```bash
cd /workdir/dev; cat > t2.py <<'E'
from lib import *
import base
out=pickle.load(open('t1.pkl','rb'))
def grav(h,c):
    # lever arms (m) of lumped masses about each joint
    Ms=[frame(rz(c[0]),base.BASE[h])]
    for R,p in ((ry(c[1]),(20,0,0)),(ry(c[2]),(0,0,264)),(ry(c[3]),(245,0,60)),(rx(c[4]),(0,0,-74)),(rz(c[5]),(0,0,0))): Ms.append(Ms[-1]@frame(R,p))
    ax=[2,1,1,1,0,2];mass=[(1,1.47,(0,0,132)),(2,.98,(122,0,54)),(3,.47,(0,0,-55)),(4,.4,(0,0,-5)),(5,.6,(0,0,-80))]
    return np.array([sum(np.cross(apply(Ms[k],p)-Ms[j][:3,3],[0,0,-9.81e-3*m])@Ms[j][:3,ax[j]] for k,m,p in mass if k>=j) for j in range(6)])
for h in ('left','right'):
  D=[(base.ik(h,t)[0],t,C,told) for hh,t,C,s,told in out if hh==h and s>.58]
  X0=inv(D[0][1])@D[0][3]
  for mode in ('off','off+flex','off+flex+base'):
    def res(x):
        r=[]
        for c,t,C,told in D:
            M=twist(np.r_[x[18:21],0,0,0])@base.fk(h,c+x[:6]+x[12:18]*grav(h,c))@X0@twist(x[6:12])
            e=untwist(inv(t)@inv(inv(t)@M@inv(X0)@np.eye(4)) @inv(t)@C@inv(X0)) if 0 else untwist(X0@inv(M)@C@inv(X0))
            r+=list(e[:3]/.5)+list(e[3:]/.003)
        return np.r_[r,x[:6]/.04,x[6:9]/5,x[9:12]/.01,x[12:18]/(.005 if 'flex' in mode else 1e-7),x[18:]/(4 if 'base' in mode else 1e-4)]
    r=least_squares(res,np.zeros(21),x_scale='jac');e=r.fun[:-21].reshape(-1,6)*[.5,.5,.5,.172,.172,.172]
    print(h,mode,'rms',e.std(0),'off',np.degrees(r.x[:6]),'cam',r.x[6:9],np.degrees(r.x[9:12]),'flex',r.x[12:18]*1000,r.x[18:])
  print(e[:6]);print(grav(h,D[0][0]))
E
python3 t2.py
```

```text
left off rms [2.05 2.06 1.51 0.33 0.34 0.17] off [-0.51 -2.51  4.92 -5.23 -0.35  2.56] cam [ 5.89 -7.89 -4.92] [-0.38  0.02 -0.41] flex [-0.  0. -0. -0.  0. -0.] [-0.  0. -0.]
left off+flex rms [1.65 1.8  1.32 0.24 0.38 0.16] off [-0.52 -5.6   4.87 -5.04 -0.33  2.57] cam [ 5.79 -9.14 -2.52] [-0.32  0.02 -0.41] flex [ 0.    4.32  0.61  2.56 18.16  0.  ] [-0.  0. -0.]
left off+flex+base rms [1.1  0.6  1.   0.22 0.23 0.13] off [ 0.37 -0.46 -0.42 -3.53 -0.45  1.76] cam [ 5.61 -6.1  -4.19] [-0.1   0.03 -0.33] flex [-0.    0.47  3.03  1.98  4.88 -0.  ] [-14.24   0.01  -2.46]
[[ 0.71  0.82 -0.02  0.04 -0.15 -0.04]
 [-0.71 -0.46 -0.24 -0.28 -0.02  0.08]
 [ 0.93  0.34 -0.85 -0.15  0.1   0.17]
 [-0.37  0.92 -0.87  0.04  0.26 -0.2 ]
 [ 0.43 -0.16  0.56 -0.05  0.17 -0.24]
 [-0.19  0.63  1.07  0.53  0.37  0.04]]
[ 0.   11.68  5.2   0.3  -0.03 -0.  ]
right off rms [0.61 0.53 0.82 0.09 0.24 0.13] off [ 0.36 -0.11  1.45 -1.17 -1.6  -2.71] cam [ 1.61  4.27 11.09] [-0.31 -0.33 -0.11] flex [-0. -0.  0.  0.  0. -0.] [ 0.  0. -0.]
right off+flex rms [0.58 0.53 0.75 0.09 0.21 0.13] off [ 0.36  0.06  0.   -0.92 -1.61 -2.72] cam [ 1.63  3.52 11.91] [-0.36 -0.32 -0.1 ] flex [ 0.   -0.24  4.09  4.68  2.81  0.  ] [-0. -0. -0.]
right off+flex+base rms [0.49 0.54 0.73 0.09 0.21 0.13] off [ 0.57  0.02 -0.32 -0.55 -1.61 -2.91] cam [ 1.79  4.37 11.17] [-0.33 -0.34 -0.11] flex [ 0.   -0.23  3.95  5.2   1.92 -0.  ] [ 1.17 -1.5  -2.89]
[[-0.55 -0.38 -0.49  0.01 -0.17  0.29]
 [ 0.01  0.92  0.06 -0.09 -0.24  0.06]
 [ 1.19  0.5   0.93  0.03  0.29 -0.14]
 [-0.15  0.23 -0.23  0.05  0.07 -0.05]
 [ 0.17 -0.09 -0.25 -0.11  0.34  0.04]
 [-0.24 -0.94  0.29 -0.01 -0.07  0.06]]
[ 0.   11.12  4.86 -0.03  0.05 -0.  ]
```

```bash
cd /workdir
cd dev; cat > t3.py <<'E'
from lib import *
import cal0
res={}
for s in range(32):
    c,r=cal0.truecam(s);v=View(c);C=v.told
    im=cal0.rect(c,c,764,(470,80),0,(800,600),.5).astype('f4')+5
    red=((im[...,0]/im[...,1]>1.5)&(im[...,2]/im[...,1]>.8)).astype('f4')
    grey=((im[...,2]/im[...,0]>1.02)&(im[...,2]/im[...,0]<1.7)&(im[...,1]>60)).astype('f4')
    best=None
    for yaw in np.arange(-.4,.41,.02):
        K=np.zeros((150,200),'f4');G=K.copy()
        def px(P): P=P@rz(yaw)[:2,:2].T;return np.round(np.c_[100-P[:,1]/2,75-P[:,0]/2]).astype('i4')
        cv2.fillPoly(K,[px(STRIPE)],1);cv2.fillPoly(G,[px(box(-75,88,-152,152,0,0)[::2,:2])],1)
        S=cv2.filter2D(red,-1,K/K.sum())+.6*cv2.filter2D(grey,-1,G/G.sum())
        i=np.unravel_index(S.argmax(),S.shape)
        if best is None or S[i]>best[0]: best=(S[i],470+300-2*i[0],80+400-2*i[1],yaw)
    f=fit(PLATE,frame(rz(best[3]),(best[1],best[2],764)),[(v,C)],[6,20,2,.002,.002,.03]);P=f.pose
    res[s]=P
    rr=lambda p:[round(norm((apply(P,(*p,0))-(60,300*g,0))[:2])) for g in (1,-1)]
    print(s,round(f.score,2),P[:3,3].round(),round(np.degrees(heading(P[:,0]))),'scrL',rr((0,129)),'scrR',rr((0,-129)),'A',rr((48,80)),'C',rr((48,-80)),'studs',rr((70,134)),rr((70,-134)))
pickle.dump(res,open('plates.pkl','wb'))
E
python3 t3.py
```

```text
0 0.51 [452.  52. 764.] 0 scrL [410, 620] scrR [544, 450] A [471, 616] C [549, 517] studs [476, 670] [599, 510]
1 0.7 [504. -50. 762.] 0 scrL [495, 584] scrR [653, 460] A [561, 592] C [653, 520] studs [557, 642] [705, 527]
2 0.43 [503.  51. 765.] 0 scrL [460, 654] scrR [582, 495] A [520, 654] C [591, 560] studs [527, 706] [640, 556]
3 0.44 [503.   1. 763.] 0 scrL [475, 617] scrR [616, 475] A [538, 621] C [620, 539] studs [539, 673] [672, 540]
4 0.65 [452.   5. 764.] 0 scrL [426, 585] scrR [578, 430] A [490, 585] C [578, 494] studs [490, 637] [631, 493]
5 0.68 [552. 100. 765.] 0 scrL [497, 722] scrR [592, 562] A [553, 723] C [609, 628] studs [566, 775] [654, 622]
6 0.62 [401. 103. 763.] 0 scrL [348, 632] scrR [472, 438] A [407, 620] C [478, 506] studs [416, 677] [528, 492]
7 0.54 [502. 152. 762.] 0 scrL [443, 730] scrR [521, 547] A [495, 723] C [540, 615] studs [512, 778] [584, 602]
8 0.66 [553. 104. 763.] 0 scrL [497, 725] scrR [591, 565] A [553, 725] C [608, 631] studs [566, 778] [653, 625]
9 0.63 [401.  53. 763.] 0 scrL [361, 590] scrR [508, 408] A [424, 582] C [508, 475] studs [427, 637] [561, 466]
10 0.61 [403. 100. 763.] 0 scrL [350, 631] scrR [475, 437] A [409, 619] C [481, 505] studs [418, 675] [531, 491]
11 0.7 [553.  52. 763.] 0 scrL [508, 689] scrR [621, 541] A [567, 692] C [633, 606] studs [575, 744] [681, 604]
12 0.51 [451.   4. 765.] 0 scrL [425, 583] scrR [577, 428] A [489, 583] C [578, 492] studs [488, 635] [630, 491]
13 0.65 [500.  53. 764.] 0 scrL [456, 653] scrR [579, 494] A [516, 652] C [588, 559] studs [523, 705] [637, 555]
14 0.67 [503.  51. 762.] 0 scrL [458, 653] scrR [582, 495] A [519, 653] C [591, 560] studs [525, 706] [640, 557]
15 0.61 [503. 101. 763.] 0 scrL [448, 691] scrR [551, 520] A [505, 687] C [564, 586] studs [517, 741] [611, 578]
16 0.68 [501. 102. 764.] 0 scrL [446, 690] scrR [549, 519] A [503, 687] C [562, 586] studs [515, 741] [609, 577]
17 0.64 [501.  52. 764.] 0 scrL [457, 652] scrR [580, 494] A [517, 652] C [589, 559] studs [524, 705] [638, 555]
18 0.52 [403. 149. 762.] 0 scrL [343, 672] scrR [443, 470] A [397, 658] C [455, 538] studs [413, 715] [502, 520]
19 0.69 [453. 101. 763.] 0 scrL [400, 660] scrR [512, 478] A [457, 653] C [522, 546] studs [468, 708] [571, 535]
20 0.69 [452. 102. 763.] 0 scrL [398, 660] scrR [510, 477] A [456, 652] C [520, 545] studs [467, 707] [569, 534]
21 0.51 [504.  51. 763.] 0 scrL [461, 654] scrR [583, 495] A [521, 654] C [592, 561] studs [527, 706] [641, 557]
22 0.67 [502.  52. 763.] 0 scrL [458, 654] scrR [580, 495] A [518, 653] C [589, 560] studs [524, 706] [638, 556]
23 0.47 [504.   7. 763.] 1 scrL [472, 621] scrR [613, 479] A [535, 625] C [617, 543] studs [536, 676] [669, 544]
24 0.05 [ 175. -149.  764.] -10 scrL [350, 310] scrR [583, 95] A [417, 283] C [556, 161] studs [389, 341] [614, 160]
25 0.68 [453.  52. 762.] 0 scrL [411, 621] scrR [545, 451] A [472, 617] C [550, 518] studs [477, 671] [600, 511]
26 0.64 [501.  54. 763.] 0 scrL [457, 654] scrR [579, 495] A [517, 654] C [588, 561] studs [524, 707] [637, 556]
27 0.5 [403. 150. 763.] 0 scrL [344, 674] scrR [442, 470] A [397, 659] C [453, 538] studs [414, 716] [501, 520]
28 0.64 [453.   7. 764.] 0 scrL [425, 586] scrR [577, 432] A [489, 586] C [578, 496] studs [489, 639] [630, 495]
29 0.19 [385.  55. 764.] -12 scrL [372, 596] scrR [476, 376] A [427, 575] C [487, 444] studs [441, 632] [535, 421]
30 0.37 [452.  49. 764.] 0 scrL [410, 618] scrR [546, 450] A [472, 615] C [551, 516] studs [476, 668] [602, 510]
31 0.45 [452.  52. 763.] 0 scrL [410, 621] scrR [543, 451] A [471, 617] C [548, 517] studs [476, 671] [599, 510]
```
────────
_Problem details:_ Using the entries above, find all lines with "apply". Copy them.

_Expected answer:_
    return np.array([sum(np.cross(apply(Ms[k],p)-Ms[j][:3,3],[0,0,-9.81e-3*m])@Ms[j][:3,ax[j]] for k,m,p in mass if k>=j) for j in range(6)])
    rr=lambda p:[round(norm((apply(P,(*p,0))-(60,300*g,0))[:2])) for g in (1,-1)]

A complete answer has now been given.